No lost face appeared.

There was only the courtyard, ridged stone, bark, sap, and the sound of work outside.

Reni took another bite.

Her hand shook slightly.

She held the fruit steady.

She ate until half of it was gone.

Then she stood.

Her thigh pulled as she rose, and she pressed the cane ferrule to stone for support without thinking.

She turned toward the service corridor that led to the kitchens.

A worker near the edge of the courtyard called, “Where are you going?”

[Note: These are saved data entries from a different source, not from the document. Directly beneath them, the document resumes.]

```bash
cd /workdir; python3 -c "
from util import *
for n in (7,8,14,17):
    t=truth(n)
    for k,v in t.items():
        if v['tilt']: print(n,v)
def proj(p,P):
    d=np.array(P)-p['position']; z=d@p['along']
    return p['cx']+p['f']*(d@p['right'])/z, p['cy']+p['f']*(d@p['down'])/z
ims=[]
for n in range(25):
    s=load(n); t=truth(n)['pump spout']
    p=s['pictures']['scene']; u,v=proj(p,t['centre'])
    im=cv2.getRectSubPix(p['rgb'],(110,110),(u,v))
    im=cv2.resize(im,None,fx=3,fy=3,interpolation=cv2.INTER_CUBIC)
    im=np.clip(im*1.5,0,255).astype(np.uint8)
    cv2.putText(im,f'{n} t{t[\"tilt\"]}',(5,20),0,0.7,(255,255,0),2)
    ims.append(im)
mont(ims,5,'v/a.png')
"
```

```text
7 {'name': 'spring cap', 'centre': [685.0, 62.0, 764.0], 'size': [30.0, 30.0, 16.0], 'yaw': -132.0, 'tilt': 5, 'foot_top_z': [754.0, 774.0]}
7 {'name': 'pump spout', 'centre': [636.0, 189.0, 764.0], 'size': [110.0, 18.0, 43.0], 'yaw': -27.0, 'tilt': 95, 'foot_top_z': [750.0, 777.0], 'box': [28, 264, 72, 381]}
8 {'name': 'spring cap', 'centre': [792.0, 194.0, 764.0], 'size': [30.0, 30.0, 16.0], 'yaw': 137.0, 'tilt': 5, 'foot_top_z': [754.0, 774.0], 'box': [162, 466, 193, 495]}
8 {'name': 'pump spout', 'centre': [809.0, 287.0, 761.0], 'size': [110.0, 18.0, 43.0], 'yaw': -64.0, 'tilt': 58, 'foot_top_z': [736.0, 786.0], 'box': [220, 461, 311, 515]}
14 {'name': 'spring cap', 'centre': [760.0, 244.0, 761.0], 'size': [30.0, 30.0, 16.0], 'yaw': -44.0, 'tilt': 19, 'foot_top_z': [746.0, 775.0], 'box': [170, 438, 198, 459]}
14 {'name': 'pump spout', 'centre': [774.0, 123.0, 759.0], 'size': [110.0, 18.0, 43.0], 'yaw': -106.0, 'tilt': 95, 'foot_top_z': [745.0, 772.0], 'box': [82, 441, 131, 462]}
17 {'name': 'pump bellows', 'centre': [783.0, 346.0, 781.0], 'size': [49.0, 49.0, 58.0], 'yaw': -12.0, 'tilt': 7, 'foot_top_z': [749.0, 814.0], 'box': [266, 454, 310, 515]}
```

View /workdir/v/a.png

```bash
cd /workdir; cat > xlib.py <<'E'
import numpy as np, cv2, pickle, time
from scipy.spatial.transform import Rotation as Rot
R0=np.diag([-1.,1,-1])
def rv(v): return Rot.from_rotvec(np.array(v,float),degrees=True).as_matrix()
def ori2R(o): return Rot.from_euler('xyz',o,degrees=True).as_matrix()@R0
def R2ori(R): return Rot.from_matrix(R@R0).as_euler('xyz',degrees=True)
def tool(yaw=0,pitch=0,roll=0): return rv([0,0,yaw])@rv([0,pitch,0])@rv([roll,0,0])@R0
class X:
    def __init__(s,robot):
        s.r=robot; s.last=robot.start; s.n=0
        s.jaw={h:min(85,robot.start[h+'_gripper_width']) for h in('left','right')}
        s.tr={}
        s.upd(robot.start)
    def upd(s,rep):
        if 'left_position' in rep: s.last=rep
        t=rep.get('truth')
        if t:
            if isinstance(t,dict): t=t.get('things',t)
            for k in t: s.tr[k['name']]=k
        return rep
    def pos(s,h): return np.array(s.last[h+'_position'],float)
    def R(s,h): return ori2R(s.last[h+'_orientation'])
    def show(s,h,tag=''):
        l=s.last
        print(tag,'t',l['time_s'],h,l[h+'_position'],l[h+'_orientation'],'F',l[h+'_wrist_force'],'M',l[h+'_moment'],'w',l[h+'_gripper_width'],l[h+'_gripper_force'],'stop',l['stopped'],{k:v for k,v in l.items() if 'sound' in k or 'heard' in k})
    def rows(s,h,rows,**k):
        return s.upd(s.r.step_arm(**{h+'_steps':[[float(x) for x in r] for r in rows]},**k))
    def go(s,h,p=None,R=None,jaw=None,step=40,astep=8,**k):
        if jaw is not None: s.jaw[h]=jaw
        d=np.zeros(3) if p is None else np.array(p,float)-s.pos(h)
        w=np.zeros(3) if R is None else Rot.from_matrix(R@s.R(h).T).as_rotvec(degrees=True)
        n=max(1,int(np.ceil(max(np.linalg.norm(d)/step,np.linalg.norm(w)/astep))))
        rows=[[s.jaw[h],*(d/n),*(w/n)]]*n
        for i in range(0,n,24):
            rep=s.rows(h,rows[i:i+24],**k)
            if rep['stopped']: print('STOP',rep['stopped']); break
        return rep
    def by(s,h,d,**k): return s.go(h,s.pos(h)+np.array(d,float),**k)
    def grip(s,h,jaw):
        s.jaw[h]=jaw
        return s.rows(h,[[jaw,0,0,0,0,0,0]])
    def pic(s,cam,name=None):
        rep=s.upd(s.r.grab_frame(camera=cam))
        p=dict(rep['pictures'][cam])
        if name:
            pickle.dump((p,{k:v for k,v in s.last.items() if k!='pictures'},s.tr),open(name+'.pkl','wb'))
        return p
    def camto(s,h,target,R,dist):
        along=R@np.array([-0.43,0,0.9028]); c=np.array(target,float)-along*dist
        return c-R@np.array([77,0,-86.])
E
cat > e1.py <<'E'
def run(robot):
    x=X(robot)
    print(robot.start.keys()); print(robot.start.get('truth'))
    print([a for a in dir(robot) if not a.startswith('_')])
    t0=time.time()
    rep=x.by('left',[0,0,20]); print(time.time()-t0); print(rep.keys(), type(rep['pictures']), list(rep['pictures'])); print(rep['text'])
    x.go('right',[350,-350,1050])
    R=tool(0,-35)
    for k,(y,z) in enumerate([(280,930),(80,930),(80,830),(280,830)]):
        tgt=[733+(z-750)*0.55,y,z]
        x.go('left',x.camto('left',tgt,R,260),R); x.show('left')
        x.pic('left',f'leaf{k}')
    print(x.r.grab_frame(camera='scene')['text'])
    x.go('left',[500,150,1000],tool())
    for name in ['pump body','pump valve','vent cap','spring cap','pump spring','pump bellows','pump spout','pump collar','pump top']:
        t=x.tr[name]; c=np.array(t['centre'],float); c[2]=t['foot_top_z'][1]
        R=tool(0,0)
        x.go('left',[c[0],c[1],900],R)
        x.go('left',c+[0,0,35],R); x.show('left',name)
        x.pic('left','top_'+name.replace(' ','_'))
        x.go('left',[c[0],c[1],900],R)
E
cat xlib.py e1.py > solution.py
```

“To the kitchens,” Reni said.

He looked at the fruit in her hand.

Reni did not hide it.

She walked.

The courtyard ridges forced her to place each step with care, but she did not slow beyond what was needed. She kept the half-eaten fruit in her hand and the cane under her arm, and as she passed through the service doorway the cooking smells thickened and the voices changed from shouting to the low argument of people deciding who ate first.

Reni did not stop at the threshold.

She went on, into the work, still tasting loam and ozone, still present in her body as it moved through a city that had to be rebuilt by tired hands with grit under the nails.